How to tackle bias and variance in ML classification model

The area under the ROC curve explains the capability of a model to separate the response variable into either of the categories. So the model that has highest AUC-ROC has the lowest variance.

A classification model threshold (which default is 0.5) can be tuned to control bias of the model. For e.g. setting a low threshold, will lead to a biased model that predicts more positives.

Machine learning model estimate some function F which maps inputs X to targets Y (labels, real values etc). Bias represents error/deviation in prediction because our estimator (F_dash) is different from actual F. A simpler F_dash deviates more from F hence has a larger bias. Please note that you can not measure absolute Bias, you can only know whether you are increasing or reducing bias.

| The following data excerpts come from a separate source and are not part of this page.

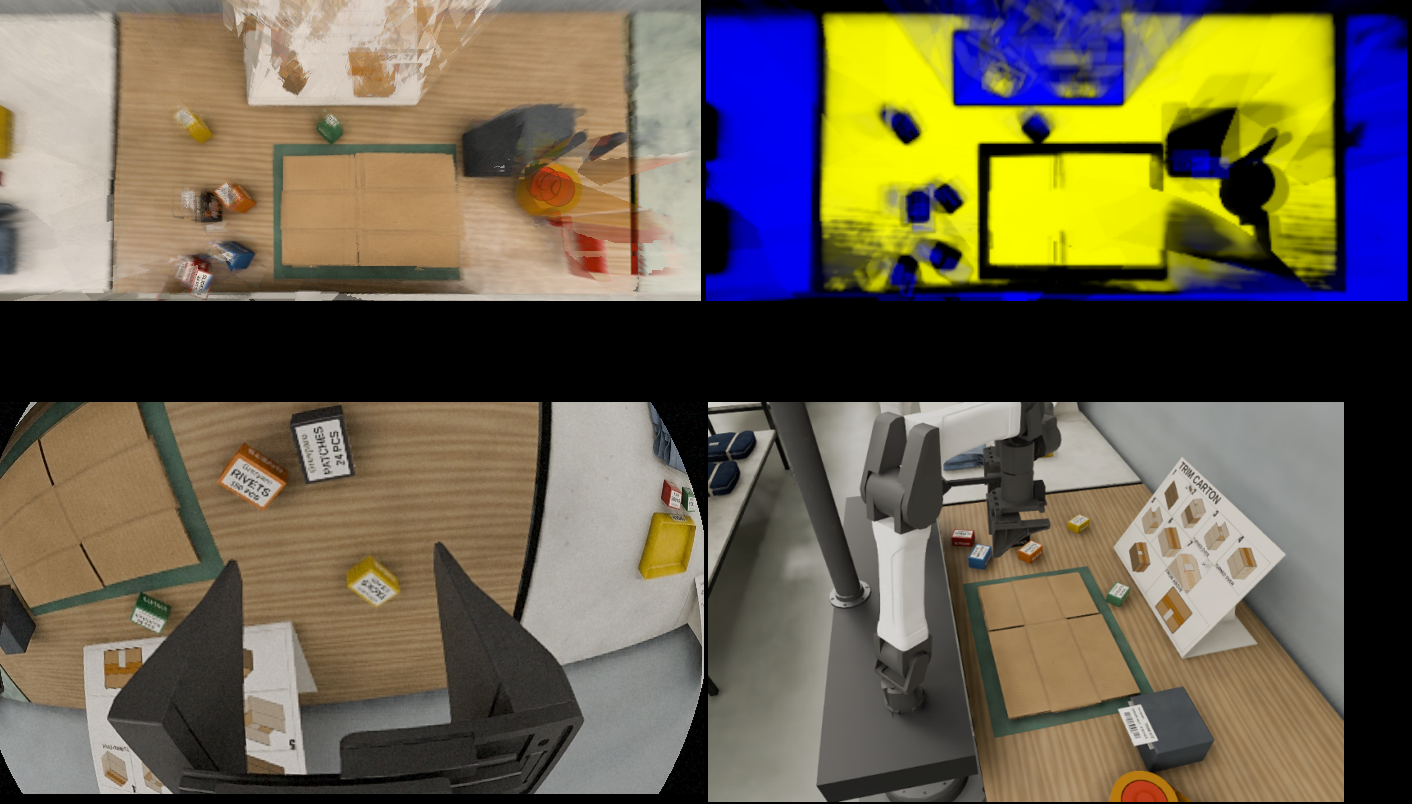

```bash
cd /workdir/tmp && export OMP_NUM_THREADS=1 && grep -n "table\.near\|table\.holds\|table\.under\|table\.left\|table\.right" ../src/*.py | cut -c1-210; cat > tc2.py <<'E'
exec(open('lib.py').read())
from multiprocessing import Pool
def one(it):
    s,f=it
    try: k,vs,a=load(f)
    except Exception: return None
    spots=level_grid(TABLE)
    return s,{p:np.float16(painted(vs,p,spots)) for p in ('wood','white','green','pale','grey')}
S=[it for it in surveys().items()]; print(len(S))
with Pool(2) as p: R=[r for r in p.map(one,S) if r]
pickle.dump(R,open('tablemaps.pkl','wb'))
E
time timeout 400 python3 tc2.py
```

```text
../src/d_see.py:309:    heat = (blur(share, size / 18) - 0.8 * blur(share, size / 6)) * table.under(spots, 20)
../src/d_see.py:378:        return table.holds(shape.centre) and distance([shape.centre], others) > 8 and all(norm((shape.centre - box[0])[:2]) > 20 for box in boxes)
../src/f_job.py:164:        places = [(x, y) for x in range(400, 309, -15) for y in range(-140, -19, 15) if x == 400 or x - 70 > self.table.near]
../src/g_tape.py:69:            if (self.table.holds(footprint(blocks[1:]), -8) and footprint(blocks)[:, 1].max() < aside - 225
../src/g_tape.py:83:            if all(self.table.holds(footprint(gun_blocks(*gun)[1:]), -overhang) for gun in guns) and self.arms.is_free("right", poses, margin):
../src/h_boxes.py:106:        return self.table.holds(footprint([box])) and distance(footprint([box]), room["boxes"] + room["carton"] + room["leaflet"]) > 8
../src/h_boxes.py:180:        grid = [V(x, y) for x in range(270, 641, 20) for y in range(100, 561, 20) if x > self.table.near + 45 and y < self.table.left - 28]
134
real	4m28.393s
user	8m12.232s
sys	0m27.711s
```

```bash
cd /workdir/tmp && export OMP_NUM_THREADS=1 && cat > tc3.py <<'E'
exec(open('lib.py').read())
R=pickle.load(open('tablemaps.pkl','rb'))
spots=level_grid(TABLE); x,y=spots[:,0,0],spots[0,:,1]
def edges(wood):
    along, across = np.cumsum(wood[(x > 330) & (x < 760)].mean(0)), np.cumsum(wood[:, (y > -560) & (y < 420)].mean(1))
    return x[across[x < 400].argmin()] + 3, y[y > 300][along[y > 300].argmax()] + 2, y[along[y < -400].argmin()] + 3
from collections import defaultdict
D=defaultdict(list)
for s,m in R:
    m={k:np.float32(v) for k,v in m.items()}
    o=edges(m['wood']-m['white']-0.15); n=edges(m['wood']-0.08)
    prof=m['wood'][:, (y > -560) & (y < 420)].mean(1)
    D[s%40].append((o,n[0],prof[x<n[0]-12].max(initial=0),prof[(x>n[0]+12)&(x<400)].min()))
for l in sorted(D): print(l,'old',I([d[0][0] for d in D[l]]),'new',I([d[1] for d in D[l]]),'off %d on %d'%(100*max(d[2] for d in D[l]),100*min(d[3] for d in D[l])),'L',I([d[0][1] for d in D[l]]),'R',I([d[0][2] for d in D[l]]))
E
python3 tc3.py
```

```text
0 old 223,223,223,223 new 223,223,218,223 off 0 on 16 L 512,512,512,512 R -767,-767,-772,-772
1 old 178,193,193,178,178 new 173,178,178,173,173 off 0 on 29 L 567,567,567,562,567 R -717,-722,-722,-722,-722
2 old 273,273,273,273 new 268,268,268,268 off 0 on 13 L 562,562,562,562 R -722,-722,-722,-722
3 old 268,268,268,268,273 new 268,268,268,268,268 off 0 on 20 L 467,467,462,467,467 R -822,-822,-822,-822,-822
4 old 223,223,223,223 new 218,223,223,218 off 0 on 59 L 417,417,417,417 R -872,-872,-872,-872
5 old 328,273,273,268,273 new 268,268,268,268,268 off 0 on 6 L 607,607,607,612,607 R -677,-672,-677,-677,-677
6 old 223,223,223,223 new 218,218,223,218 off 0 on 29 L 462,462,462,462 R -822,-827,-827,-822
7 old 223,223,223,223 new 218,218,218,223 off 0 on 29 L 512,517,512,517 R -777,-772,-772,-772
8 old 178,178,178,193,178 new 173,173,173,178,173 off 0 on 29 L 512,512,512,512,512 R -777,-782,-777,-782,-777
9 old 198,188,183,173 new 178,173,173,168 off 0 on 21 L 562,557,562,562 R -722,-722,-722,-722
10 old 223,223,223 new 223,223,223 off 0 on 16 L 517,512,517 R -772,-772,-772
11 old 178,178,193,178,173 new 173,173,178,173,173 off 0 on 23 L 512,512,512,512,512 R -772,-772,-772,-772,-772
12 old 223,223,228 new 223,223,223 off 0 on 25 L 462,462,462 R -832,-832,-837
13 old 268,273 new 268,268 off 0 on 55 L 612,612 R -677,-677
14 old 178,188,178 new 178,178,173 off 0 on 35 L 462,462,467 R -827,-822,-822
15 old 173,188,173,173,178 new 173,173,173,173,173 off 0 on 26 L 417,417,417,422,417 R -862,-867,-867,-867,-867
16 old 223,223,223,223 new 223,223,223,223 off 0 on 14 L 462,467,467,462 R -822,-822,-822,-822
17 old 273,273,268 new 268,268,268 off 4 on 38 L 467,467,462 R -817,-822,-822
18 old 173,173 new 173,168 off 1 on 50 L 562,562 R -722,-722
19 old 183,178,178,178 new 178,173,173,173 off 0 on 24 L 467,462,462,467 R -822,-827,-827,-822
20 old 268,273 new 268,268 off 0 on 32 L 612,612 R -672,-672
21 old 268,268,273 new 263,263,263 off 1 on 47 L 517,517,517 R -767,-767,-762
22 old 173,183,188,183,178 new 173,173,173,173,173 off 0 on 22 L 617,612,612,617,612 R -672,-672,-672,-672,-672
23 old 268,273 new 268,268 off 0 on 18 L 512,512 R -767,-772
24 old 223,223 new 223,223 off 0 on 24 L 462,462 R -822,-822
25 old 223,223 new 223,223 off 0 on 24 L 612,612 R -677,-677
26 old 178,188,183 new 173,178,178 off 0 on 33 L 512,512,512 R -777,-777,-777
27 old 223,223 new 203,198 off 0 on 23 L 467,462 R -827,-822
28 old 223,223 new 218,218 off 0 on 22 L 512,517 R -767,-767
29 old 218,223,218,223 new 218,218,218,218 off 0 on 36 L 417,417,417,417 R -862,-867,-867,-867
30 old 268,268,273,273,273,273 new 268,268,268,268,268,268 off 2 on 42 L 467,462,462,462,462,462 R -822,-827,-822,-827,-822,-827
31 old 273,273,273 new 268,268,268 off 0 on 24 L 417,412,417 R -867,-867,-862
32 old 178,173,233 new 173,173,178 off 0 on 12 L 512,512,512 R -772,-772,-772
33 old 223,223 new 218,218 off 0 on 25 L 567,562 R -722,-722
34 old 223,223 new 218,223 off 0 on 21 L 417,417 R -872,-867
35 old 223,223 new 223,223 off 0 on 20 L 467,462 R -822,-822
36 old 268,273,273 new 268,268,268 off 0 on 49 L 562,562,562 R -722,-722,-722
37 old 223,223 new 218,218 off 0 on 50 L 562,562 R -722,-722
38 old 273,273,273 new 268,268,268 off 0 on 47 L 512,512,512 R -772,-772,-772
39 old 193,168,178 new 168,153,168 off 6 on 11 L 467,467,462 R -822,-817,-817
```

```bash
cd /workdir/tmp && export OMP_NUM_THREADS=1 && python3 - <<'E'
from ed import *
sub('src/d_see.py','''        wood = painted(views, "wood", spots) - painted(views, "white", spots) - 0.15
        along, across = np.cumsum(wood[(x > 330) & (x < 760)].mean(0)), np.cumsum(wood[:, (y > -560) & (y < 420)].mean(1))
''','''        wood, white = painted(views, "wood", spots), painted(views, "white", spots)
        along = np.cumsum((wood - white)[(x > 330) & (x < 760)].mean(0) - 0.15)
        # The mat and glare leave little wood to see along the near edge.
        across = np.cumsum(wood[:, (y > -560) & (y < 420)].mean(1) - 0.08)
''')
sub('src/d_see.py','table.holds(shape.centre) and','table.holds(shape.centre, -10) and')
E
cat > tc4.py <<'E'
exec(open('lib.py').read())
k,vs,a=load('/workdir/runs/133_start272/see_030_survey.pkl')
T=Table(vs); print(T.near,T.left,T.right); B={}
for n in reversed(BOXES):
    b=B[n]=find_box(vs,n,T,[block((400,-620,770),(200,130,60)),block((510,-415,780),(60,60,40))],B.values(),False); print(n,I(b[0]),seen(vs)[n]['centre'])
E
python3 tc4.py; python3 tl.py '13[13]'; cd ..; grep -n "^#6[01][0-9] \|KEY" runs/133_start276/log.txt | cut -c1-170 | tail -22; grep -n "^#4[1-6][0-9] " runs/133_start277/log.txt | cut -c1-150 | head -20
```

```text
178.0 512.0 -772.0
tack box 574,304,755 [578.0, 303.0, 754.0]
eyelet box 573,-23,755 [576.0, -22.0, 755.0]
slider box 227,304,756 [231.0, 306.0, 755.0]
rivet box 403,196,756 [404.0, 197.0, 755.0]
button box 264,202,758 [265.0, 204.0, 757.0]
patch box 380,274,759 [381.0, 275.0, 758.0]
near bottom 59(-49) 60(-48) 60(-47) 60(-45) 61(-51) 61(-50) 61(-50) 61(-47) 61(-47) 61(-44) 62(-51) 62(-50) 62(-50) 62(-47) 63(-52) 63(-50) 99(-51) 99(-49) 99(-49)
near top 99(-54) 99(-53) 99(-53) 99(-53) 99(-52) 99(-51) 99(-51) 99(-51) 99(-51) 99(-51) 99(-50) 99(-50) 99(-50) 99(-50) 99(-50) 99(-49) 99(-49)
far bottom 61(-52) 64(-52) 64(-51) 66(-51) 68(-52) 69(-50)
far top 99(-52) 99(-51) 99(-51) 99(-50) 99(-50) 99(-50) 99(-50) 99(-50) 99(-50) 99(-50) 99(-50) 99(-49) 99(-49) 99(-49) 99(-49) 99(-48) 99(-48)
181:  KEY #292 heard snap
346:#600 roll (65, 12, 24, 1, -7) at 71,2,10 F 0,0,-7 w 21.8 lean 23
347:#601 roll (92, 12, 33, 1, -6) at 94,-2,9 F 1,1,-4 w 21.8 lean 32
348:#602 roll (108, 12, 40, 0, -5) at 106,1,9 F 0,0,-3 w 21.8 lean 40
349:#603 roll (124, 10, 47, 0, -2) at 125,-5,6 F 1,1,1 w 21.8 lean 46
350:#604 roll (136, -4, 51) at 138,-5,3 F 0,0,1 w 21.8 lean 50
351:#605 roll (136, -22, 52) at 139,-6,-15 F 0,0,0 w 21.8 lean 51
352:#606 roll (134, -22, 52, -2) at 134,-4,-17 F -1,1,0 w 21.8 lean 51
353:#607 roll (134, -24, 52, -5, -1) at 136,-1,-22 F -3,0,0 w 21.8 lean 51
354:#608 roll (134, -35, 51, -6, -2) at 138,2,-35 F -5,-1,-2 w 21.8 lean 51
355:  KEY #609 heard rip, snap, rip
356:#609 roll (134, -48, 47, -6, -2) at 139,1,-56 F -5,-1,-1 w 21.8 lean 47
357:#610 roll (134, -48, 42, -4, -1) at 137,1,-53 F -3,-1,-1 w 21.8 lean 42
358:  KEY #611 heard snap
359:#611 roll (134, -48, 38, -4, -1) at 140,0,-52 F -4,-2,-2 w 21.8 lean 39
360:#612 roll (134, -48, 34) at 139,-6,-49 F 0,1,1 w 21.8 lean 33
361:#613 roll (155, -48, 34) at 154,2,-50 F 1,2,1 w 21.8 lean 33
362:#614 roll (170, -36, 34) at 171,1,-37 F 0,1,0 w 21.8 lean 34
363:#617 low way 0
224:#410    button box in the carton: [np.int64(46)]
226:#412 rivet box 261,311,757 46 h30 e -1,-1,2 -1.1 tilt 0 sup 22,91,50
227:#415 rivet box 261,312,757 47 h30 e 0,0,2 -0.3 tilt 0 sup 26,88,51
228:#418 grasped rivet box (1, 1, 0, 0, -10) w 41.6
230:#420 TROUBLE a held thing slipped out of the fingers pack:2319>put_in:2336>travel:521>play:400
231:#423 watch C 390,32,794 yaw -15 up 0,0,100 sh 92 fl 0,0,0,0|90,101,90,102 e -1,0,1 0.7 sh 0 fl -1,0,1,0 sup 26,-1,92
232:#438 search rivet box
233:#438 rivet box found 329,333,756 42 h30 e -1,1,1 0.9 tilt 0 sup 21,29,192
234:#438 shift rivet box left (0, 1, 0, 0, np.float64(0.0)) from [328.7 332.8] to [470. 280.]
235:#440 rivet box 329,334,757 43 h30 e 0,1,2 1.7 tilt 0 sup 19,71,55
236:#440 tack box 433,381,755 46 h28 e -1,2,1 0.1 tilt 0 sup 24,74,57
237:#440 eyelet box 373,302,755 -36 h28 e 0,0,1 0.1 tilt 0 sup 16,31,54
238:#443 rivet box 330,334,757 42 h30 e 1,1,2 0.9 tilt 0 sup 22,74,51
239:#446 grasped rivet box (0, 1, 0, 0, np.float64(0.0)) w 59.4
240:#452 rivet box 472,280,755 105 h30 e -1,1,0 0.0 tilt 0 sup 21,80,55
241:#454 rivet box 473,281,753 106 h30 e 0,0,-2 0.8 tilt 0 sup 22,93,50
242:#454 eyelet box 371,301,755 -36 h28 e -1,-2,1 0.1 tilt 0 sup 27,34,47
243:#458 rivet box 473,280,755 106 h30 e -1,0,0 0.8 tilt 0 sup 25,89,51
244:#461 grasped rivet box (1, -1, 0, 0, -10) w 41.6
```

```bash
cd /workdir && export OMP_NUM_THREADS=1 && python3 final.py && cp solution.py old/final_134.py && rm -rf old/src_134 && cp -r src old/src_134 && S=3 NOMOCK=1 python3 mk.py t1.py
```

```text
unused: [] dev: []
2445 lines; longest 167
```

The parameters of F_dash are estimated using some training data. This data is a sample of the population and hence any estimation method will measure some of the properties of the sample and use it to estimate the parameters. These properties are called sampling noise. The error in the model due to this is called variance in the F_dash estimator. If the estimator fits too much to the properties of the sample it will produce error in a new data. This is called over-fitting.

Bias and Variance usually will have inverse relation. Increasing one will reduce the other. For example, reducing bias will mean a more complex F_dash with more parameters which means a higher chance of noise in the estimate of the parameters leading to increase in variance.